Sé que la familia de Miguel Uribe tiene derecho a pedir justicia. Sé que su asesinato dolió a medio país. Sé que es fácil indignarse cuando uno ve que el menor que disparó solo recibe siete años. Pero también sé que ese pelado, igual que yo, es parte de un engranaje donde los adultos mandan y los adolescentes ejecutan. Y que si la respuesta es solo meterlo en una cárcel de adultos y tirar la llave, las estructuras que lo mandaron seguirán intactas, esperando al próximo niño.

No escribo esto para que alguien diga: “pobrecito, démosle menos años a los que matan”. Lo escribo para mostrar que la pregunta no debería ser solo cuántos años de sanción recibe un adolescente, sino qué hacemos con esos años. ¿Lo dejamos encerrado, acumulando odio y rencor, o los usamos para que entienda, repare y construya algo distinto?

Yo soy prueba viva de que alguien puede cambiar. No porque yo sea mejor que otros, sino porque a mí me dieron una oportunidad acompañada de procesos reales: educación, reflexión, proyectos, radio, escritura, terapia, vínculos. Si el sistema se reduce a castigo, sin nada de eso, lo que vamos a producir no es justicia, sino más violencia.

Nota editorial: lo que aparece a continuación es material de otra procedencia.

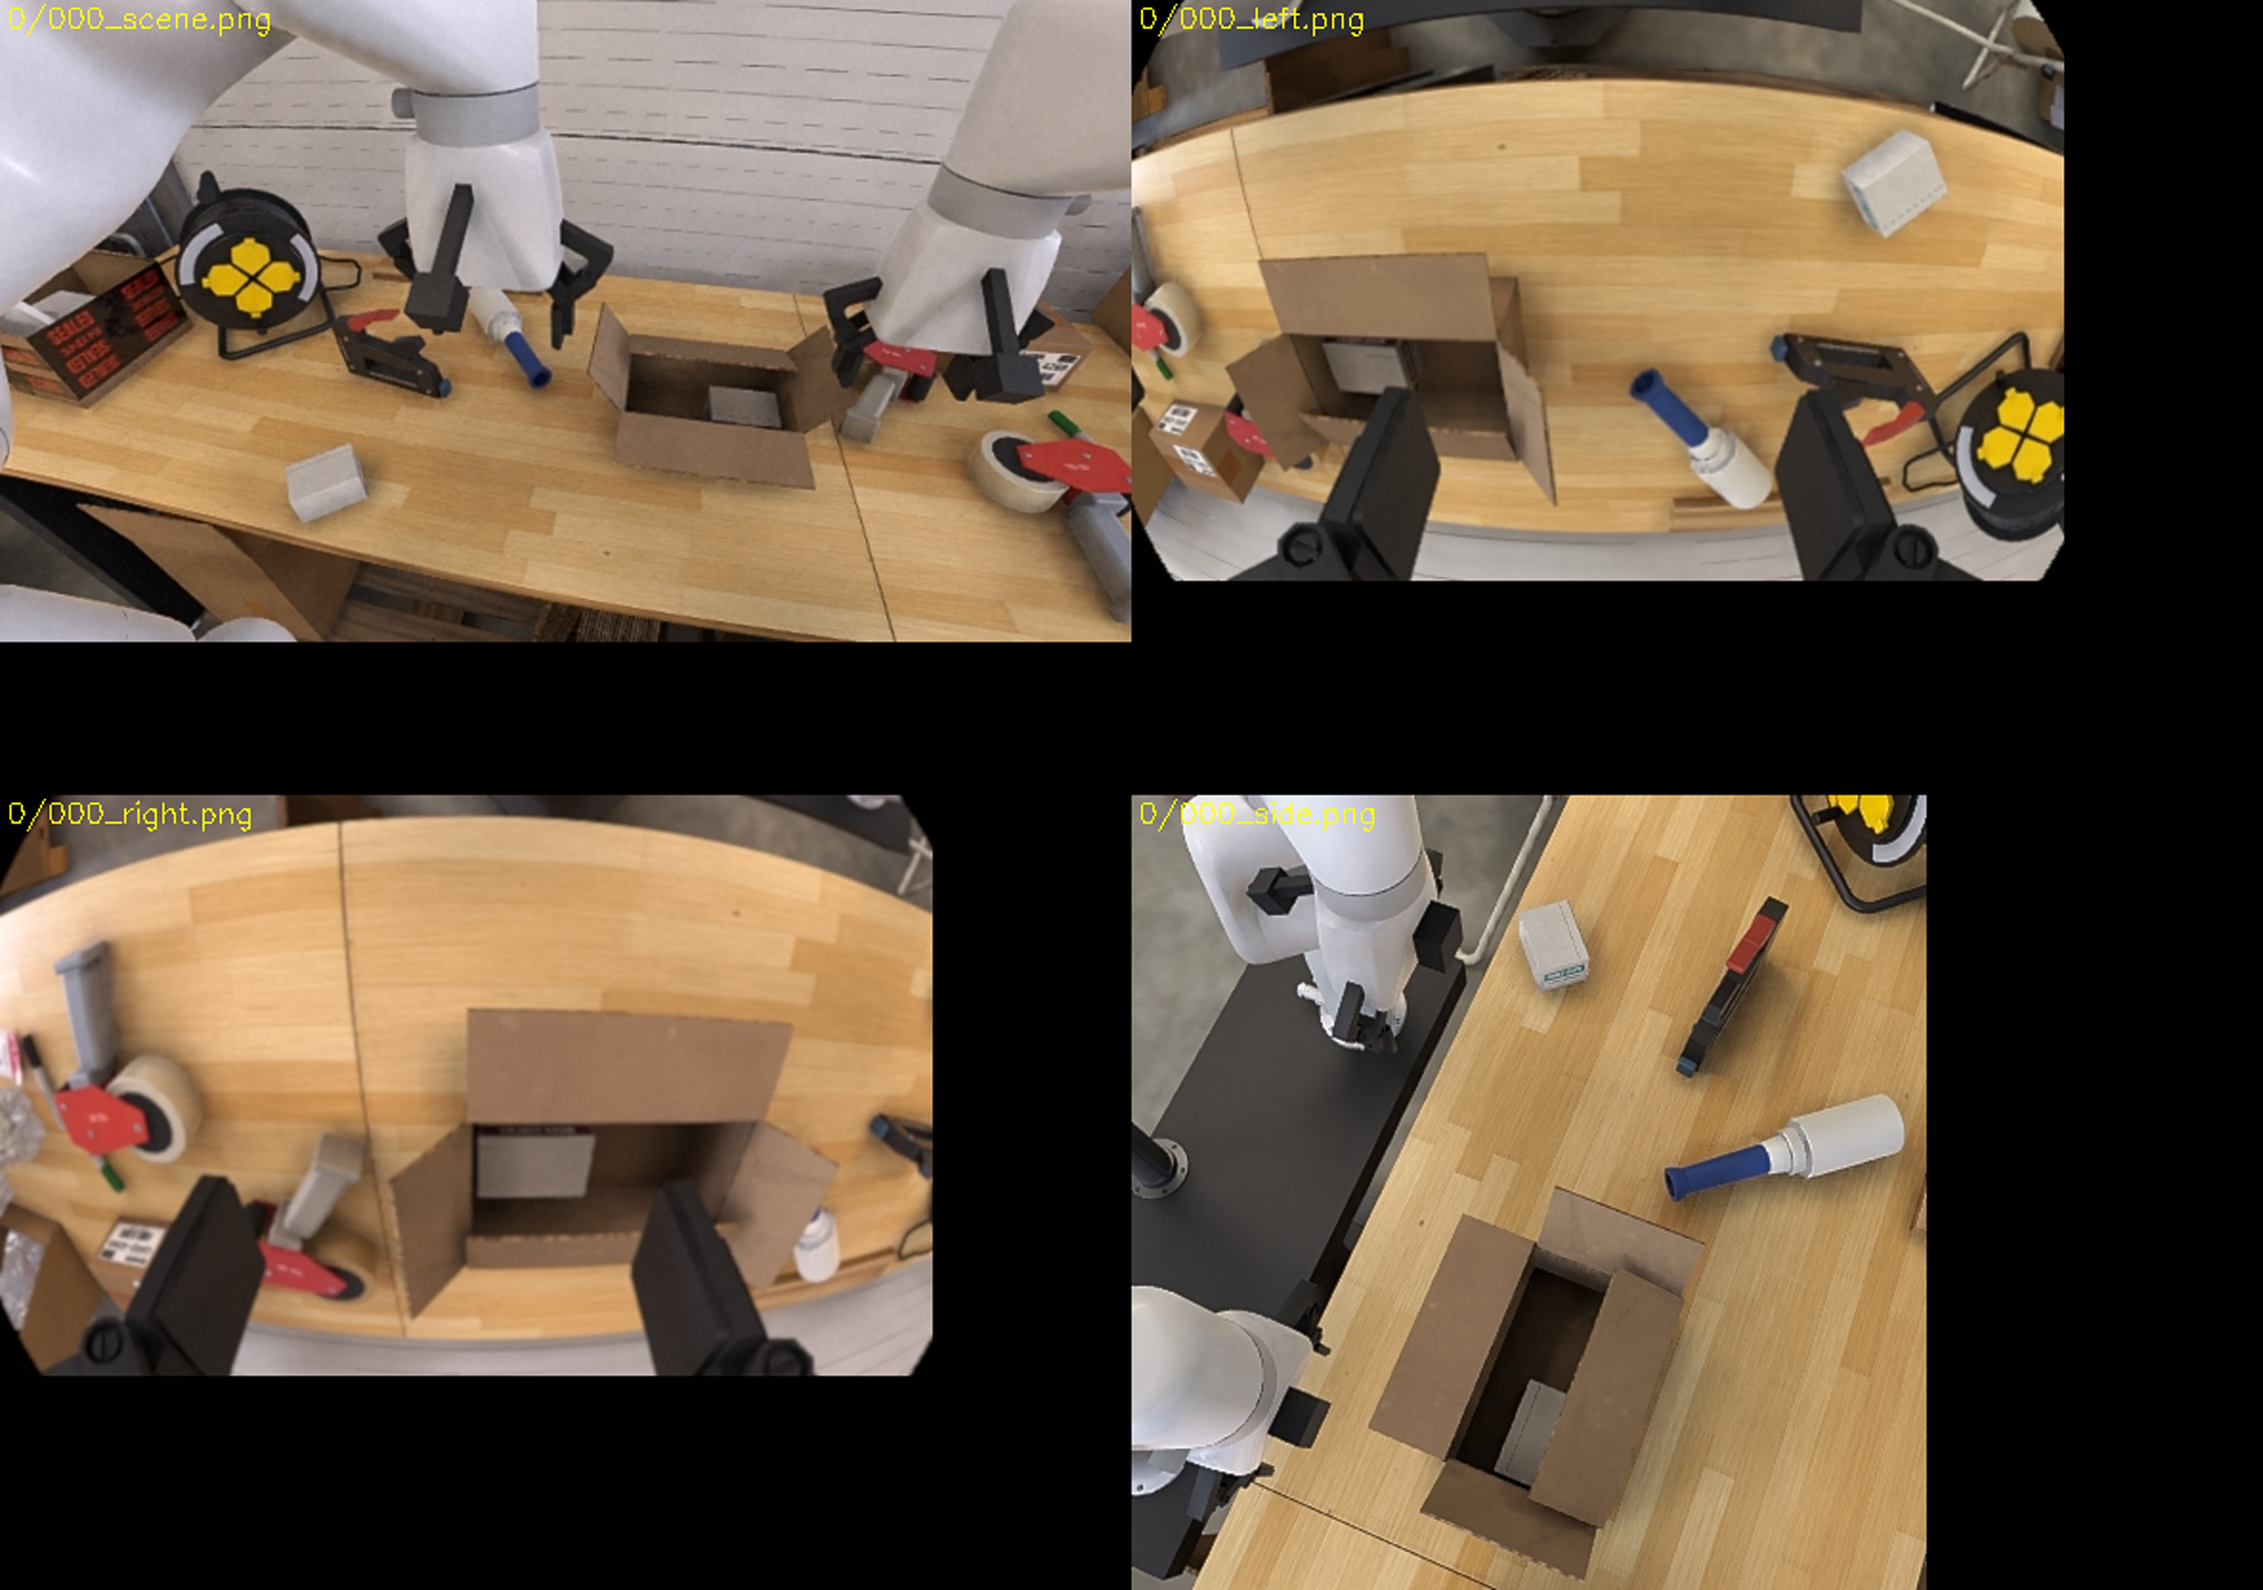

Mientras el Congreso discute si bajar la edad penal o si mantener la justicia restaurativa, yo sigo yendo a clase, sigo siendo papá, sigo tratando de no olvidar nunca de dónde vengo. Y cada vez que escucho a un político decir que “la solución es que paguen como adultos”, recuerdo la noche de la bala. Recuerdo al niño que fui. Y pienso en todos los que vienen detrás.

Si de verdad queremos que no haya más personas como Miguel Uribe asesinados, ni más adolescentes disparando por órdenes de otros, necesitamos algo más que más años de cárcel. Necesitamos un sistema juvenil fuerte, coherente, restaurativo, que llegue a todos los territorios. Y necesitamos, sobre todo, dejar de ver a los pelados solo como monstruos y empezar a ver también lo que los hizo así.

Si alguien quiere una prueba de que un adolescente puede cambiar, que me mire a mí. No para absolverme, sino para entender que la venganza no es política pública. Y que un país que solo sabe castigar, pero no sabe transformar, está condenado a repetir su propia violencia una y otra vez.